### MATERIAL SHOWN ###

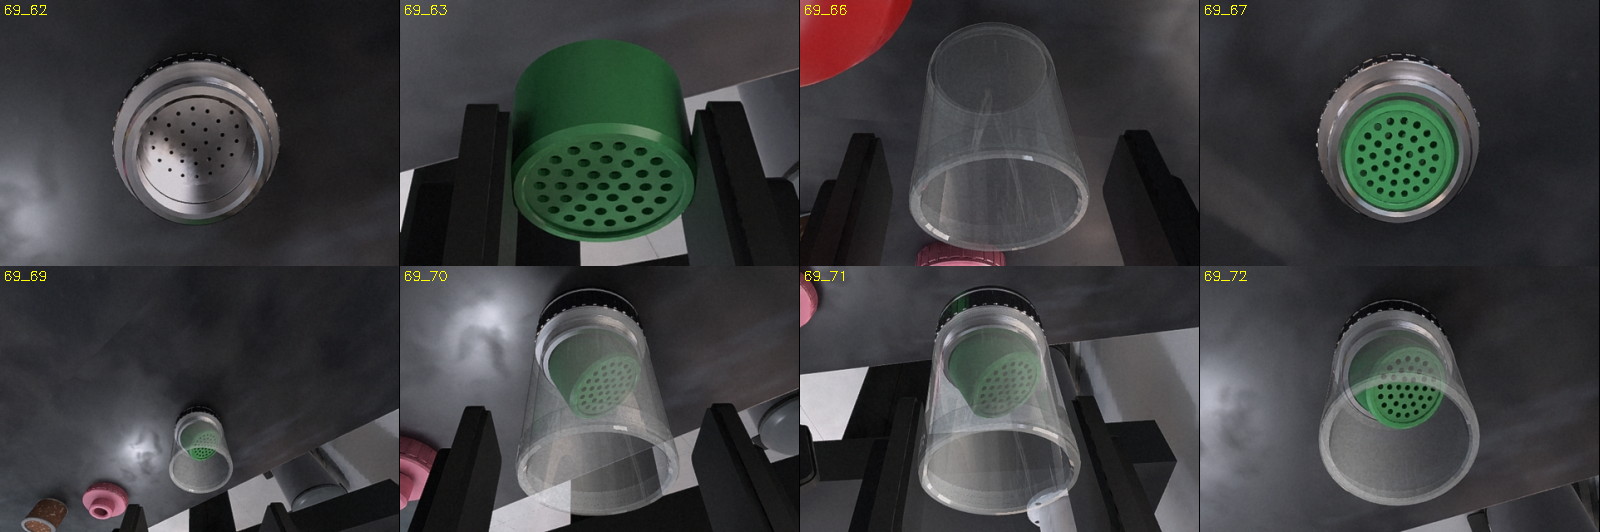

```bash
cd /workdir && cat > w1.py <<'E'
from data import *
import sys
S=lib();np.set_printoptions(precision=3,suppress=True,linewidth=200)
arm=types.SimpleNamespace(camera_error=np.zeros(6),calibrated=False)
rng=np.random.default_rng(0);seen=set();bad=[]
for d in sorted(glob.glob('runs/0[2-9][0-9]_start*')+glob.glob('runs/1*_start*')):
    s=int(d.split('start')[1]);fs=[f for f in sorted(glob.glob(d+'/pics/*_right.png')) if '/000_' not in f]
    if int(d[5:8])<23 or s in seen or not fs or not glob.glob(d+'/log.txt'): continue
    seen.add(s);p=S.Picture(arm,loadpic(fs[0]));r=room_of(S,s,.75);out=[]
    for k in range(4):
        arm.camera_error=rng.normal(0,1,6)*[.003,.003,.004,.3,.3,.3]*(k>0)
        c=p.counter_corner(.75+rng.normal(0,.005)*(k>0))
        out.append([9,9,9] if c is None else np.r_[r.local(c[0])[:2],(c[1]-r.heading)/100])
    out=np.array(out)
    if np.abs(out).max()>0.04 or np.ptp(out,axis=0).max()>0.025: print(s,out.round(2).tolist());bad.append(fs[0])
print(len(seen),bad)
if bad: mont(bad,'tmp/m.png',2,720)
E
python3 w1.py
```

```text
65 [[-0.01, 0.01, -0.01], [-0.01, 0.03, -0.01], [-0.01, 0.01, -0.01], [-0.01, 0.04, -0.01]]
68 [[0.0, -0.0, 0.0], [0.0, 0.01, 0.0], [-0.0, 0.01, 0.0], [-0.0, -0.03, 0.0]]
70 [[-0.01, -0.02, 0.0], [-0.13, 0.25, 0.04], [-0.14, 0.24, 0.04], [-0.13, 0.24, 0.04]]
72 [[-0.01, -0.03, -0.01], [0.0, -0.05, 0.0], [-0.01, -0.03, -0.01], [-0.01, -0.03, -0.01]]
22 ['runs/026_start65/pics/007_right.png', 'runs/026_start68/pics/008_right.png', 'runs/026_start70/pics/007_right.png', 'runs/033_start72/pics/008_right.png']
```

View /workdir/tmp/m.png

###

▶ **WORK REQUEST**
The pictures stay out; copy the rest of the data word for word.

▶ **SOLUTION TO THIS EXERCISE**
```bash
cd /workdir && cat > w1.py <<'E'
from data import *
import sys
S=lib();np.set_printoptions(precision=3,suppress=True,linewidth=200)
arm=types.SimpleNamespace(camera_error=np.zeros(6),calibrated=False)
rng=np.random.default_rng(0);seen=set();bad=[]
for d in sorted(glob.glob('runs/0[2-9][0-9]_start*')+glob.glob('runs/1*_start*')):
    s=int(d.split('start')[1]);fs=[f for f in sorted(glob.glob(d+'/pics/*_right.png')) if '/000_' not in f]
    if int(d[5:8])<23 or s in seen or not fs or not glob.glob(d+'/log.txt'): continue
    seen.add(s);p=S.Picture(arm,loadpic(fs[0]));r=room_of(S,s,.75);out=[]
    for k in range(4):
        arm.camera_error=rng.normal(0,1,6)*[.003,.003,.004,.3,.3,.3]*(k>0)
        c=p.counter_corner(.75+rng.normal(0,.005)*(k>0))
        out.append([9,9,9] if c is None else np.r_[r.local(c[0])[:2],(c[1]-r.heading)/100])
    out=np.array(out)
    if np.abs(out).max()>0.04 or np.ptp(out,axis=0).max()>0.025: print(s,out.round(2).tolist());bad.append(fs[0])
print(len(seen),bad)
if bad: mont(bad,'tmp/m.png',2,720)
E
python3 w1.py
```

```text
65 [[-0.01, 0.01, -0.01], [-0.01, 0.03, -0.01], [-0.01, 0.01, -0.01], [-0.01, 0.04, -0.01]]
68 [[0.0, -0.0, 0.0], [0.0, 0.01, 0.0], [-0.0, 0.01, 0.0], [-0.0, -0.03, 0.0]]
70 [[-0.01, -0.02, 0.0], [-0.13, 0.25, 0.04], [-0.14, 0.24, 0.04], [-0.13, 0.24, 0.04]]
72 [[-0.01, -0.03, -0.01], [0.0, -0.05, 0.0], [-0.01, -0.03, -0.01], [-0.01, -0.03, -0.01]]
22 ['runs/026_start65/pics/007_right.png', 'runs/026_start68/pics/008_right.png', 'runs/026_start70/pics/007_right.png', 'runs/033_start72/pics/008_right.png']
```

View /workdir/tmp/m.png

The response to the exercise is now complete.